Per l’attrice italiana si tratta quindi di un doppio riconoscimento: oltre all’Excellence Award, riceverà anche il Women in Light Award per il suo percorso creativo e per il contributo dato alla rappresentazione dei personaggi femminili.
La cerimonia del Women in Light Award si svolgerà venerdì 4 settembre a Nantes e il premio diventerà un appuntamento annuale della manifestazione.
Il programma della prima edizione guarda anche alla storia della serialità francese. Thierry Godard, tra i volti più riconoscibili della televisione francese, sarà il padrino del festival e riceverà il Premio d’onore.
Godard e Nade Dieu saranno inoltre protagonisti di un appuntamento dedicato a Un Village français, mentre il festival celebrerà i vent’anni di Engrenages, conosciuta a livello internazionale con il titolo Spiral. Tra gli ospiti legati alla serie anche la creatrice e produttrice Alexandra Clert.
Nel corso della manifestazione saranno inoltre assegnati il Premio speciale a Moussa Maaskri e l’Icon Award a Véronique Jannot.
Il Nantes Films & Series Festival de la Butte nasce sulla Butte Sainte-Anne, quartiere storico di Nantes, città natale di Jules Verne. Tra il museo dedicato allo scrittore, il Jardin extraordinaire, la Loira e gli antichi cantieri navali, la manifestazione punta a creare un rapporto diretto tra artisti, abitanti e pubblico.
Tutte le proiezioni, i talk e le masterclass in programma dal 3 al 6 settembre saranno gratuiti e aperti a tutti, fino a esaurimento dei posti disponibili.
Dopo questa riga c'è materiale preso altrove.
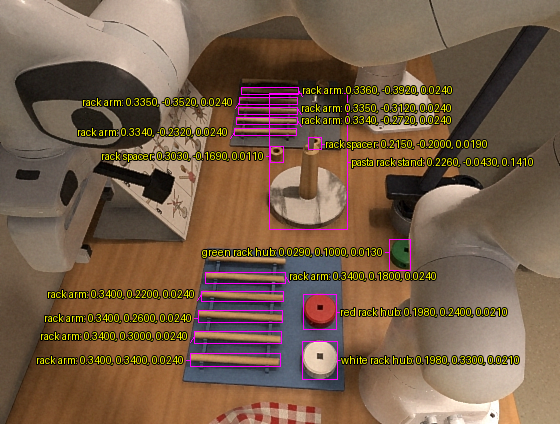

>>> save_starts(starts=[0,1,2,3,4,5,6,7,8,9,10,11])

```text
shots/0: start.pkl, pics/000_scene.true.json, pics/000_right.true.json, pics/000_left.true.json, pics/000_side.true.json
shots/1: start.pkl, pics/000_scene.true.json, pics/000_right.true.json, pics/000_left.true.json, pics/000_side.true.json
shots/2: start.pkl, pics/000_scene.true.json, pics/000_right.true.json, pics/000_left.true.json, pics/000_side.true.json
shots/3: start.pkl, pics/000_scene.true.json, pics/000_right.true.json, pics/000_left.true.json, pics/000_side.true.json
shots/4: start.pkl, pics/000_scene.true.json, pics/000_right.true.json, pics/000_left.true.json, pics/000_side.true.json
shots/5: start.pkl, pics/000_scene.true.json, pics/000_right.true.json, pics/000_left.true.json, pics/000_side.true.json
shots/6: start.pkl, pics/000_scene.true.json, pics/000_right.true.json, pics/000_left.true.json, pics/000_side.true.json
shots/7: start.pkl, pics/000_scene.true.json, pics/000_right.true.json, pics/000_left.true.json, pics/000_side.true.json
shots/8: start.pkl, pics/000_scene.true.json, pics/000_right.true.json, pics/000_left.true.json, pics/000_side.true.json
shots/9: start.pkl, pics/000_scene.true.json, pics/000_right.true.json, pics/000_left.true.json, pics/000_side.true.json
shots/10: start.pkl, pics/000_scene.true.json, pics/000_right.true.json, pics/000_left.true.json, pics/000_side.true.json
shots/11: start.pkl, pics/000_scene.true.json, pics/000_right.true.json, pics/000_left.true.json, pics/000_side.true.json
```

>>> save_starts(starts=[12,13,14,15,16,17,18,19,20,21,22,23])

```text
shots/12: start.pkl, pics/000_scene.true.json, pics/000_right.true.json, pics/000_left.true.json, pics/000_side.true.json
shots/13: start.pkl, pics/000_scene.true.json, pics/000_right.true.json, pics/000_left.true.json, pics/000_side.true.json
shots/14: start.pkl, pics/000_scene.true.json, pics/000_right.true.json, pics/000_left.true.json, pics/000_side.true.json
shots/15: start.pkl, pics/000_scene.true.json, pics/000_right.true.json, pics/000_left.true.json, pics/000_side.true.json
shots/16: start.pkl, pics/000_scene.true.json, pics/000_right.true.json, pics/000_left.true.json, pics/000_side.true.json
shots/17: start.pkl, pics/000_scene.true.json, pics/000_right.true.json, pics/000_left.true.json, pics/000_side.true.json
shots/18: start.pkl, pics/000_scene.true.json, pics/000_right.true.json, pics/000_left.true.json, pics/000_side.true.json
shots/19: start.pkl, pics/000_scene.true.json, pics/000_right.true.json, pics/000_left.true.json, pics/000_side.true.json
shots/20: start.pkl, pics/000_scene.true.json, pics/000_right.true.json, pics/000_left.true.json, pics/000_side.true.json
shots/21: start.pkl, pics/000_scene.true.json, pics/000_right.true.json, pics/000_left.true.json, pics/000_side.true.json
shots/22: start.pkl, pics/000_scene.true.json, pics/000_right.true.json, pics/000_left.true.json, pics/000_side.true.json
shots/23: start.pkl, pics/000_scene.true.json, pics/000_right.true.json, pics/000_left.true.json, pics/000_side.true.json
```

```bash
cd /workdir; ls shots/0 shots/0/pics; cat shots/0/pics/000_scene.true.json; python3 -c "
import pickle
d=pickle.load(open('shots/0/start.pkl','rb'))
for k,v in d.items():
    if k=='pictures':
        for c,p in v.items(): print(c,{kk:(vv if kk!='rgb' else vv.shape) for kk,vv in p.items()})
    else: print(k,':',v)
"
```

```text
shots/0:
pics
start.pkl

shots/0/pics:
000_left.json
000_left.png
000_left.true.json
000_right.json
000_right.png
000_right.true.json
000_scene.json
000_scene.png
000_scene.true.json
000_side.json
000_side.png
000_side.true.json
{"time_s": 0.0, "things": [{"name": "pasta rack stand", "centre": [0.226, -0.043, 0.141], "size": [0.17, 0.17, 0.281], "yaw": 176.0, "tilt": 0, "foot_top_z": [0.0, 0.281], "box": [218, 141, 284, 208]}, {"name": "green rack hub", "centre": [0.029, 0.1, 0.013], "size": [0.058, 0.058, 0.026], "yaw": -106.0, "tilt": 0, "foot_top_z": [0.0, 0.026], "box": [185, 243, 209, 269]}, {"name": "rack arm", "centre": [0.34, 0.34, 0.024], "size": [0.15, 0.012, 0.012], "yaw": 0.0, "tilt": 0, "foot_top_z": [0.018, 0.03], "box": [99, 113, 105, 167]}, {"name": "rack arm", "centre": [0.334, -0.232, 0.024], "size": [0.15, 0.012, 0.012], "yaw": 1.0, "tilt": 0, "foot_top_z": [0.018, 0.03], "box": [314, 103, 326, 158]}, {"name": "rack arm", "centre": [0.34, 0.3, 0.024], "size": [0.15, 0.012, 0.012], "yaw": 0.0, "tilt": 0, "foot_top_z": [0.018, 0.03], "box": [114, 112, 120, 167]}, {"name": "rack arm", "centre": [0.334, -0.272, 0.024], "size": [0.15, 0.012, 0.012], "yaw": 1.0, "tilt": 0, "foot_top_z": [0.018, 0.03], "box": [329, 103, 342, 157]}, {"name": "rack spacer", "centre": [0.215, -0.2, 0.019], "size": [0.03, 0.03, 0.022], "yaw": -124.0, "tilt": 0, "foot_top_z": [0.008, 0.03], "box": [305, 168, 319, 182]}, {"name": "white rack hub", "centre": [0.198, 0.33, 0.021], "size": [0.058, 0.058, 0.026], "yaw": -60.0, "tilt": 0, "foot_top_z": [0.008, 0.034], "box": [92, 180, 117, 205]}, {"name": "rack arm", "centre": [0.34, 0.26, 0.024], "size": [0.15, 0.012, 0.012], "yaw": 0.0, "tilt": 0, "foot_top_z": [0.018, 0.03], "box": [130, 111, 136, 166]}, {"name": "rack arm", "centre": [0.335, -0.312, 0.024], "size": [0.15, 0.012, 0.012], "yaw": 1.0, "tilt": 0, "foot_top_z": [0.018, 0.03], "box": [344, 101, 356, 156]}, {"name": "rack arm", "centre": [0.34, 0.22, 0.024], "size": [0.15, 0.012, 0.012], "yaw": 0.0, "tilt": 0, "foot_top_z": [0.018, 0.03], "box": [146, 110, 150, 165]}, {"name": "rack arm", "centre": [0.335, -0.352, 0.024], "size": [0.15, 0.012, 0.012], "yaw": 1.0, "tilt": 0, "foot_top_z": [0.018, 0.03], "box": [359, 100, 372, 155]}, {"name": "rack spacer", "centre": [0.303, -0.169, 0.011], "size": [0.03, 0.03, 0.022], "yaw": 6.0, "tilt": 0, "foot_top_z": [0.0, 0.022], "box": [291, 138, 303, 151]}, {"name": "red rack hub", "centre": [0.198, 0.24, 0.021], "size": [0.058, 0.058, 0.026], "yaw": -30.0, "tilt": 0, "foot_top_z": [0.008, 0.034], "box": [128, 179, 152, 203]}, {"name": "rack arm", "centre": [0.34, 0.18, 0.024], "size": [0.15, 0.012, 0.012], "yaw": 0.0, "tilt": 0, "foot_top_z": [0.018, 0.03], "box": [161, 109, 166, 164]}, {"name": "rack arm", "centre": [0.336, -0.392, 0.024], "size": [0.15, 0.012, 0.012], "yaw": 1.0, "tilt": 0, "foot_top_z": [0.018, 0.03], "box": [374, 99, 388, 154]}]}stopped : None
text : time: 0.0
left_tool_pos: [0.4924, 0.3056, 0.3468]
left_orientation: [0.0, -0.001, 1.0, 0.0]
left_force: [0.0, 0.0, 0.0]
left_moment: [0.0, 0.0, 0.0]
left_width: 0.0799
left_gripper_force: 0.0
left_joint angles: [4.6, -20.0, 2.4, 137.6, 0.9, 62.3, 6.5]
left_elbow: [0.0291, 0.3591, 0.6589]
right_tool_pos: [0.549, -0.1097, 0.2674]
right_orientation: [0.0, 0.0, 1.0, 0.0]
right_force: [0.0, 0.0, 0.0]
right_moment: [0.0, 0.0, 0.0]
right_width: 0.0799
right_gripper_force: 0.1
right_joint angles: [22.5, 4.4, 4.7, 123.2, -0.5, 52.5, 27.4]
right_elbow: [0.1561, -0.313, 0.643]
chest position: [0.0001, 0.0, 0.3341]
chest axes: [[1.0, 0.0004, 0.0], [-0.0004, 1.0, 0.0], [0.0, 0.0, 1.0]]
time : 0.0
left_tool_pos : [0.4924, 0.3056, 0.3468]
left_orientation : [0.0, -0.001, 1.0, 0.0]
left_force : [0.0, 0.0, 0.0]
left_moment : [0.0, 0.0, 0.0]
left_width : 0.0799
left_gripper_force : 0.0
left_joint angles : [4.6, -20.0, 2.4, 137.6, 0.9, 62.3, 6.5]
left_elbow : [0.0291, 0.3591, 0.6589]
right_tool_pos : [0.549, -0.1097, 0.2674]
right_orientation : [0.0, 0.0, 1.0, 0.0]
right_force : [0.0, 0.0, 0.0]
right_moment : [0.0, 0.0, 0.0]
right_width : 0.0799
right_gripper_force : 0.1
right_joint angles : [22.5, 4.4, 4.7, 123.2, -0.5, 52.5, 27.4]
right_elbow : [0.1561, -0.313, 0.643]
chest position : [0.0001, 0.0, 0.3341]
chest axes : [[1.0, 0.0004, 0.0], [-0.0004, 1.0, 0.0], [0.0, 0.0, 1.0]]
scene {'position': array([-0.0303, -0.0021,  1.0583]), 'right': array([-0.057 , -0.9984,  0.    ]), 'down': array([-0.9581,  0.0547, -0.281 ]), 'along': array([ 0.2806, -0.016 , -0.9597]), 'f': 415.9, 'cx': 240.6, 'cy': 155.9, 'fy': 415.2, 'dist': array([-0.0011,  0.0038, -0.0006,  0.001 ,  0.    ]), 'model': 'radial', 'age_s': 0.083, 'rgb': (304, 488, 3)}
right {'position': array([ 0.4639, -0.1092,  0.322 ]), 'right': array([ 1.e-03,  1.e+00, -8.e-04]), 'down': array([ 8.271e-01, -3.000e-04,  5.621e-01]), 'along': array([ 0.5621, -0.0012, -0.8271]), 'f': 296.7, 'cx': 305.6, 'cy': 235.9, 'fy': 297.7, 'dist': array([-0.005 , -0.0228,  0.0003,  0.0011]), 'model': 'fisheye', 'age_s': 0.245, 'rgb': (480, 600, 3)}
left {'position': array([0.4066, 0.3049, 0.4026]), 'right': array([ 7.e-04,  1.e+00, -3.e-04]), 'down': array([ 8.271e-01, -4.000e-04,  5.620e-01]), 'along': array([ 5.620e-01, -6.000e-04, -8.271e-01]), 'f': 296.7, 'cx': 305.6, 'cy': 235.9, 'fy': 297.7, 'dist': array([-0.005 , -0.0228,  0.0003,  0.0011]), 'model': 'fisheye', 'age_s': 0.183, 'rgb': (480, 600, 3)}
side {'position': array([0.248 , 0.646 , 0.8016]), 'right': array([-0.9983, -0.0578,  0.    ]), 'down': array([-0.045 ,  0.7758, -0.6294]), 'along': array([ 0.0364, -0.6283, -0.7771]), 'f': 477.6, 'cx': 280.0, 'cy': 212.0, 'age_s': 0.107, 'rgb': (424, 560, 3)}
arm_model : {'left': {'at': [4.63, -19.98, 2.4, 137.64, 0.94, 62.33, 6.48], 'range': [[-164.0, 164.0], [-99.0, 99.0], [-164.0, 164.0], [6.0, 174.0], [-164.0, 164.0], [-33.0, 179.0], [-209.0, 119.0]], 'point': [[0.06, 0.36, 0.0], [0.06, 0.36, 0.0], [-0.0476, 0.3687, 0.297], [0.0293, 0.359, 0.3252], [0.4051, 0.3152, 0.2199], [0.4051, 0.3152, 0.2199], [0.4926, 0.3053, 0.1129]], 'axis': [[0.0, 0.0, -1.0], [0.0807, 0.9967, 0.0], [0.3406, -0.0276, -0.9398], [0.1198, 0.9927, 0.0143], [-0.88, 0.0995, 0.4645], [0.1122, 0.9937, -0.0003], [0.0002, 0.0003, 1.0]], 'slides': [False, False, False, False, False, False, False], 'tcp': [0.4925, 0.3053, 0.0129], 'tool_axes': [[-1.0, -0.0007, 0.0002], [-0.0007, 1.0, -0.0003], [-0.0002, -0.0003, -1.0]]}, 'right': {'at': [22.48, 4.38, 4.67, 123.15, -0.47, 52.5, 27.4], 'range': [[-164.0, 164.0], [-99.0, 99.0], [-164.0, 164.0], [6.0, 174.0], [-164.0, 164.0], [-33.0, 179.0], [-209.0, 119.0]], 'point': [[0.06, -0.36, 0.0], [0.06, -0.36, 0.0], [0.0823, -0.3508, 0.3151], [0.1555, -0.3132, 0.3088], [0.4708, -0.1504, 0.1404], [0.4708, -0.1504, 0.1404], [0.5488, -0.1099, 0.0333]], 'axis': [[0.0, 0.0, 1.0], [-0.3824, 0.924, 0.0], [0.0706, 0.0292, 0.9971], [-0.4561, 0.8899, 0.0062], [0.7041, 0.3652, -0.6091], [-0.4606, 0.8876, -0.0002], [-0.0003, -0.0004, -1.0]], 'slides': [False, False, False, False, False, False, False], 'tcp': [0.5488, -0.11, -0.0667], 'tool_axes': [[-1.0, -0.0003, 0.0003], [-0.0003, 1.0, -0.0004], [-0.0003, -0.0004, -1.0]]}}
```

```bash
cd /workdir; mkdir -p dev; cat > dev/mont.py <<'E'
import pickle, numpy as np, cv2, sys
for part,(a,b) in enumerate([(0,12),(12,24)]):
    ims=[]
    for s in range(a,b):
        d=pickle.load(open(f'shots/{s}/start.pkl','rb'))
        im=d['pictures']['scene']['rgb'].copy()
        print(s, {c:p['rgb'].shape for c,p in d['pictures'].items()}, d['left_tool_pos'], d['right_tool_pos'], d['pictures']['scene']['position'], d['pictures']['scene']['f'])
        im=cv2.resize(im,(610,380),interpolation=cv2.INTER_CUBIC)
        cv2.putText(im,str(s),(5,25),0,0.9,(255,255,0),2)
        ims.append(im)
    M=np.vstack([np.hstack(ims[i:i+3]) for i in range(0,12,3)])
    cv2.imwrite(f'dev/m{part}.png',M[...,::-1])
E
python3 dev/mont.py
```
«Ho voluto creare un festival in cui gli artisti non vengano soltanto a presentare un’opera, ma possano raccontare il proprio percorso, il proprio mestiere e ciò che li anima», spiega la fondatrice e direttrice Sandrine Aloa-Mani. L’obiettivo è costruire un appuntamento accessibile e umano, radicato nel territorio e capace di creare connessioni tra generazioni, professioni e culture.
Con la presenza di Cristina Donadio e l’apertura di uno spazio permanente dedicato alla creazione italiana, la prima edizione del Nantes Films & Series Festival de la Butte si presenta così anche come un’occasione di dialogo culturale tra Francia e Italia, attraverso il linguaggio condiviso del cinema e della serialità.